In der Sitzung am 10. Dezember 2020 werden wir dir darüber beraten, ob sich Poing als Standort für das geplante Wasserstoff-Technologie-Anwender-Zentrum (WTAZ) bewerben soll. Hierbei geht es um den Bau einer Einrichtung, die die Nutzung von Wasserstoff (H₂) erforscht — vor allem in Fahrzeugen. Die Gemeinde bewirbt sich dabei nicht selber, sondern stellt sich für eine Bewerbung der HYNERGY GmbH zur Verfügung, die sich um den eigentlichen Ablauf kümmert.

Die Anfrage kam so kurzfristig herein, dass der Gemeinderat nun in Rekordzeit über das Für und Wider eines solchen Großprojektes entscheiden muss.

Pro:

  • Klima- und Umweltschutz nicht nur als Lippenbekenntnis — Poing als Forschungsstandort, um die Energiewende im Verkehr voranzutreiben

  • Optimale Lage für ein solches Vorhaben (S-Bahn, Autobahn, Unis)

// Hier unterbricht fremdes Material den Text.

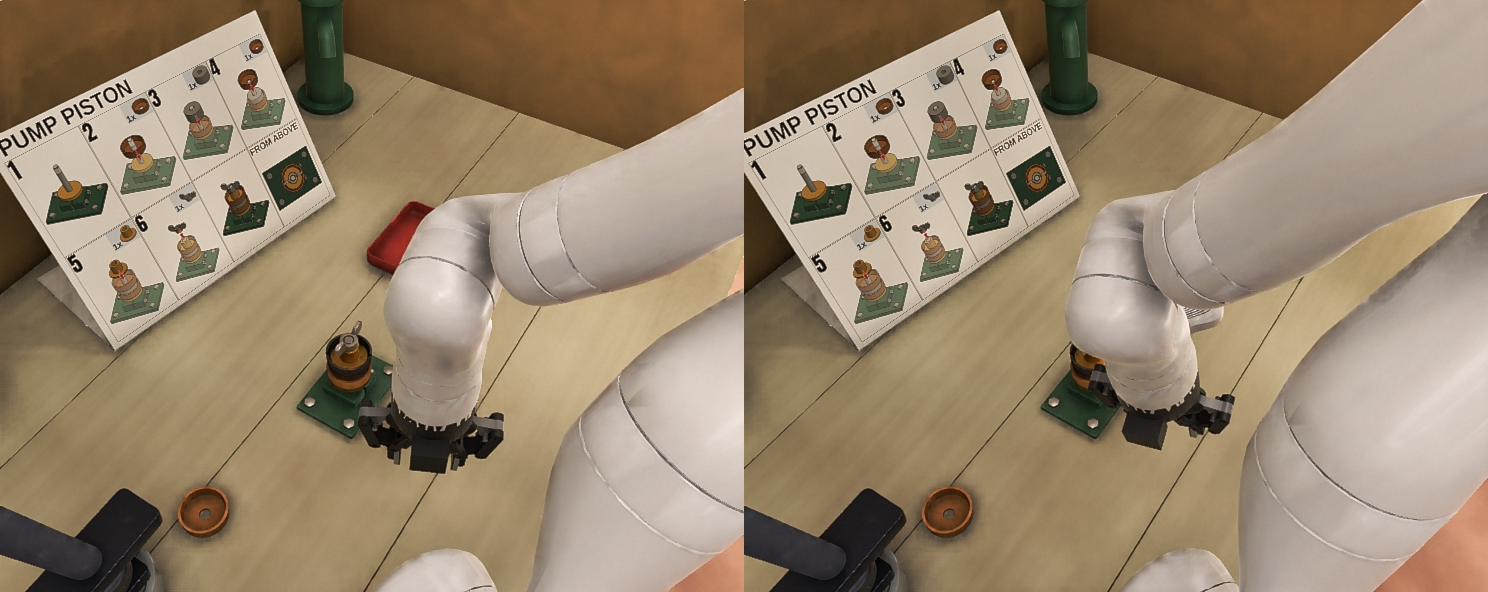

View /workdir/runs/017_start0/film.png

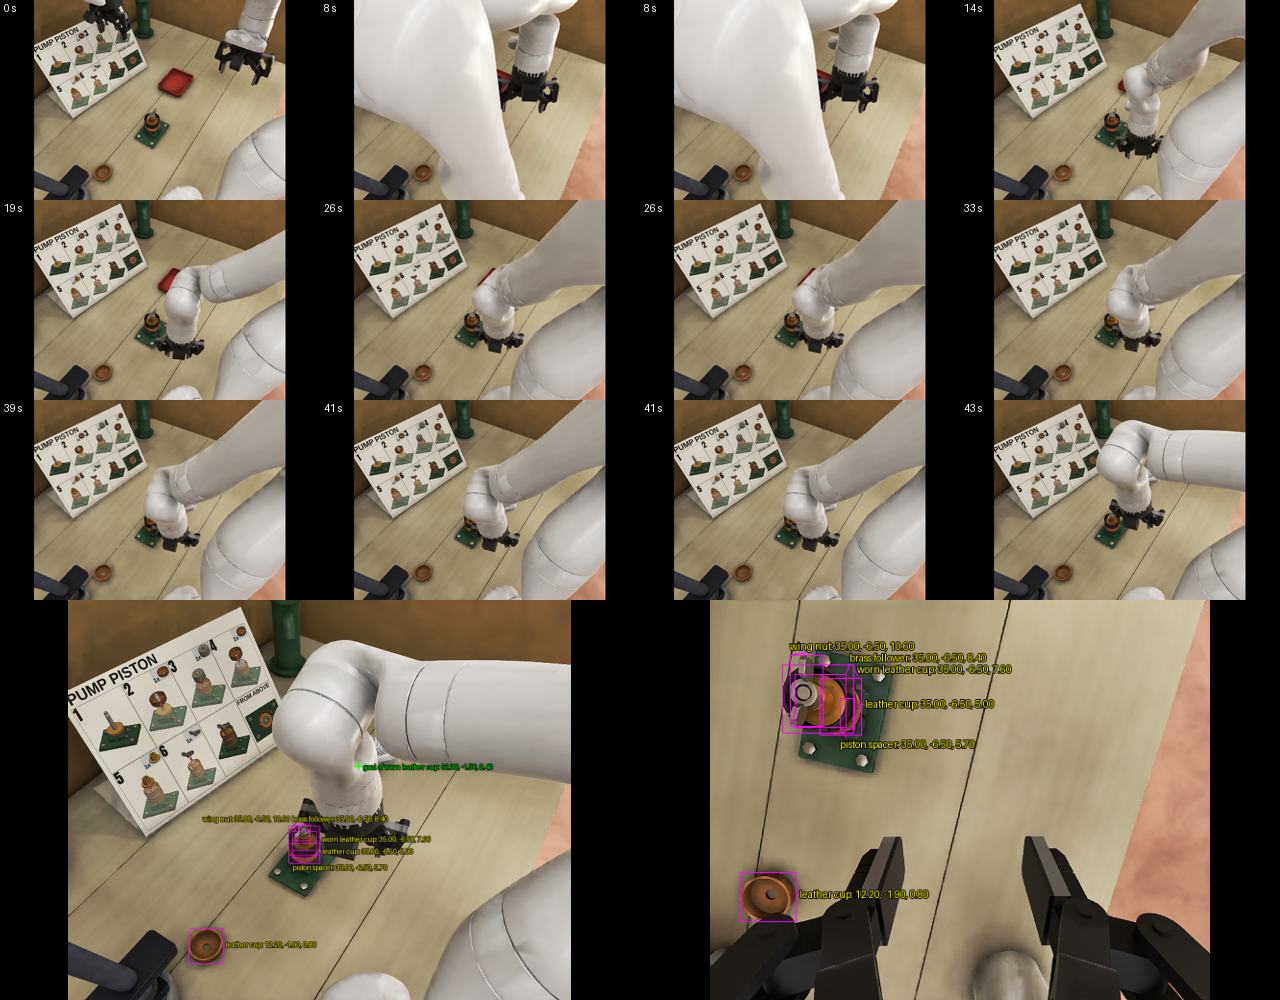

  • relativ geringe Verkehrsbelastung erwartet

  • Ansiedlung von kleinen und mittelständischen Unternehmen der H₂-Branche (mit perspektivischer Aussicht auf Gewerbesteuereinnahmen) erwartet

  • Agro-PV: Der Bau einer Photovoltaikanlage, die eine gleichzeitige landwirtschaftliche Nutzung der darunterliegenden Fläche ermöglicht, wird in Aussicht gestellt

  • H₂-Tankstelle für den regionalen ÖPNV wird in Aussicht gestellt

  • Keine direkten Kosten für die Gemeinde

Bei all diesen rosigen Aussichten gibt es natürlich auch einige Fragezeichen:

Contra:

  • Zeitschiene: Eine weitreichende Entscheidung muss in kürzester Zeit getroffen werden (vgl. Ablauf in Zorneding)

  • Hype-Technologie“: Es werden große Chancen in Aussicht gestellt, aber keine langfristige Planungssicherheit gegeben

  • Anwendung, nicht Gewinnung: Wasserstoff wird dort nicht gewonnen, sondern wird von woanders angeliefert (Gewinnung durch Wasserkraft)

  • Gemeinnützige Forschung: Auf absehbare Zeit sind für die Gemeinde keine unmittelbaren Gewerbesteuereinnahmen zu erwarten

Trotz der Ungewissheit, ob und welche Firmen sich im/am Zentrum ansiedeln werden, sind wir dem Vorhaben gegenüber grundsätzlich positiv eingestellt.

Bei dem Areal in Grub wird gerne vom „Filet-Stück“ der Gemeinde gesprochen, das nur für hochwertige Gewerbebetriebe angetastet werden sollte, die einen besonderen Mehrwert für Gemeinde und Region versprechen. In meinen Augen erfüllt das geplante WTAZ diese Anforderung — zumindest auf dem Papier. Die Bewerbung ist daher meines Erachtens nach eine Chance, die wir nutzen sollten. Denn wer nicht wagt, der nicht gewinnt.